Context Matrix metalloproteinases (MMPs) play a key role in the development of atherosclerosis and its complications. In vivo detection and quantification of MMP activation can help track the propensity to complications and response to therapy. These investigators sought to establish an in vivo imaging approach for monitoring MMP activation in atherosclerotic mouse aorta and use it to assess the response to dietary modification.

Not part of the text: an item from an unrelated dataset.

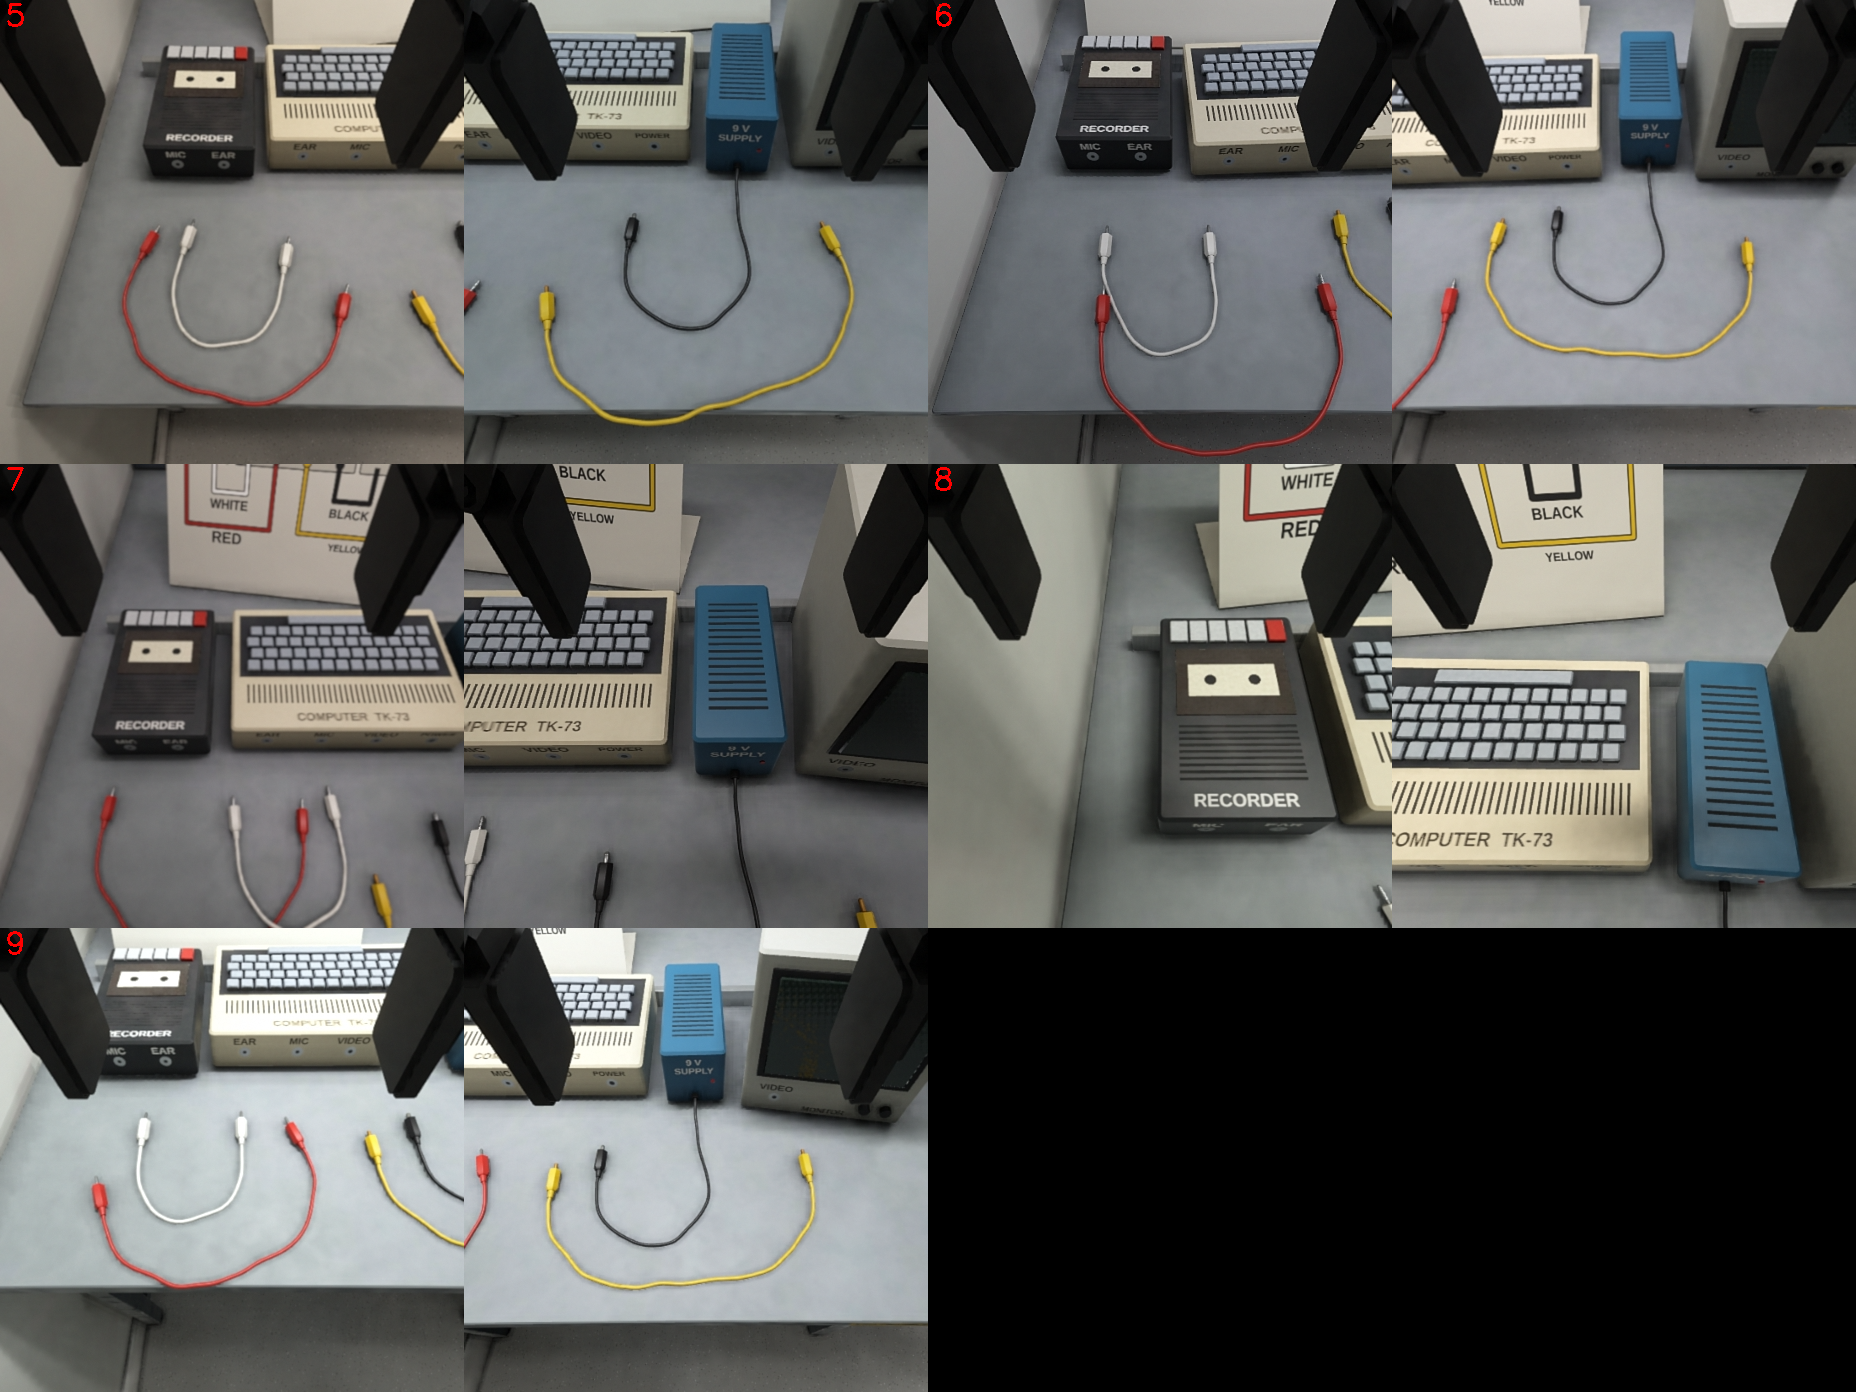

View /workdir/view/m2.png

Method and Results Apolipoprotein-deficient mice were fed normal chow or a high-fat diet (HFD) for up to 3 months or a HFD for 2 months, followed by 1 month on normal chow. Then they underwent micro-SPECT/CT, along with autoradiography and oil red O staining of tissues. After 3 months of HFD, there was considerable atherosclerosis in the aorta. In vivo micro-SPECT/CT using RP782 (an 111in-labeled tracer targeting activated MMPs) showed a heterogeneous pattern of tracer uptake along the aorta. Heterogeneity of RP782 uptake was confirmed by autoradiography, and specificity was demonstrated using excess unlabeled precursor. Tracer uptake quantified by micro-SPECT significantly correlated with uptake quantified by autoradiography. Comparison of oil red O staining with autoradiography demonstrated areas of discordance between plaque presence and tracer uptake. HFD withdrawal led to significant reduction in RP782 uptake beyond the effect on plaque area. MMP expression and macrophage infiltration were similarly heterogeneous along the aorta and significantly reduced after withdrawal from the HFD. Finally, RP782 uptake significantly correlated with aortic macrophage content. Thus, molecular imaging of MMP activation reveals the heterogeneity of atherosclerotic plaques and is a useful tool for tracking plaque biology and response to therapy.

Significance This study demonstrates the feasibility and utility of micro-SPECT/CT for in vivo imaging of MMP activity in atherosclerotic plaques.